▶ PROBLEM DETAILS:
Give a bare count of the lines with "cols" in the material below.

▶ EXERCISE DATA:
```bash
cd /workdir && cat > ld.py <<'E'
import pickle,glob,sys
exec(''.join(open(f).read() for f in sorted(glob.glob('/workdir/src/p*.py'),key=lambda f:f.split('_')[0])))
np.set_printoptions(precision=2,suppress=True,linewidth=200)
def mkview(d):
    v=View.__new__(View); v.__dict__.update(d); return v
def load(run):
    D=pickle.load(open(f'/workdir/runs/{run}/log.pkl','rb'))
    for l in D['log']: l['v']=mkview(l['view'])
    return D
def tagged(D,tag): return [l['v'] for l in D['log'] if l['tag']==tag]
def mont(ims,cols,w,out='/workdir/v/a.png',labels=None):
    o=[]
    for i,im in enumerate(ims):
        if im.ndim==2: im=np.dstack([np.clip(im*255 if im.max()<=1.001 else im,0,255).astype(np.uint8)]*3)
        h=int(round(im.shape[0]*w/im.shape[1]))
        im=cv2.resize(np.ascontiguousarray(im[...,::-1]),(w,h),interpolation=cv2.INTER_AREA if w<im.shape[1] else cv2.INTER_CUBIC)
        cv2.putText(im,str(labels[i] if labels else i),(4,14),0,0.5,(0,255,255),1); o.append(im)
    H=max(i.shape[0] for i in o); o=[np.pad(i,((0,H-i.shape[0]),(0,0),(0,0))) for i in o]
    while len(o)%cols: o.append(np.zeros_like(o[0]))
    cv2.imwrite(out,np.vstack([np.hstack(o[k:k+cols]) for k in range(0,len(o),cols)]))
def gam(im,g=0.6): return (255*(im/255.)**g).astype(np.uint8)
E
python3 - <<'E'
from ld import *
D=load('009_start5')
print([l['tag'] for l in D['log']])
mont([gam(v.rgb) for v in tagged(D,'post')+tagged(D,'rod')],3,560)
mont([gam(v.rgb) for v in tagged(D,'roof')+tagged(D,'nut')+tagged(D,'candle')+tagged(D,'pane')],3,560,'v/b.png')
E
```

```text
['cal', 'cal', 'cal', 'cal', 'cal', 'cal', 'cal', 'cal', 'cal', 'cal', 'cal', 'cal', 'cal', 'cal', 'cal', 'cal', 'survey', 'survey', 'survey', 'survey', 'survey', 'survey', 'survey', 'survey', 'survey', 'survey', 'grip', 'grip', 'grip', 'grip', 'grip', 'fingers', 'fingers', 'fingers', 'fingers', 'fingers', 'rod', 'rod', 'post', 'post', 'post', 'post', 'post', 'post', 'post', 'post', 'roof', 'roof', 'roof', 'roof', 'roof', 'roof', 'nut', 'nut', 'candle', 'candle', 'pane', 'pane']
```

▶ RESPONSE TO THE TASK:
3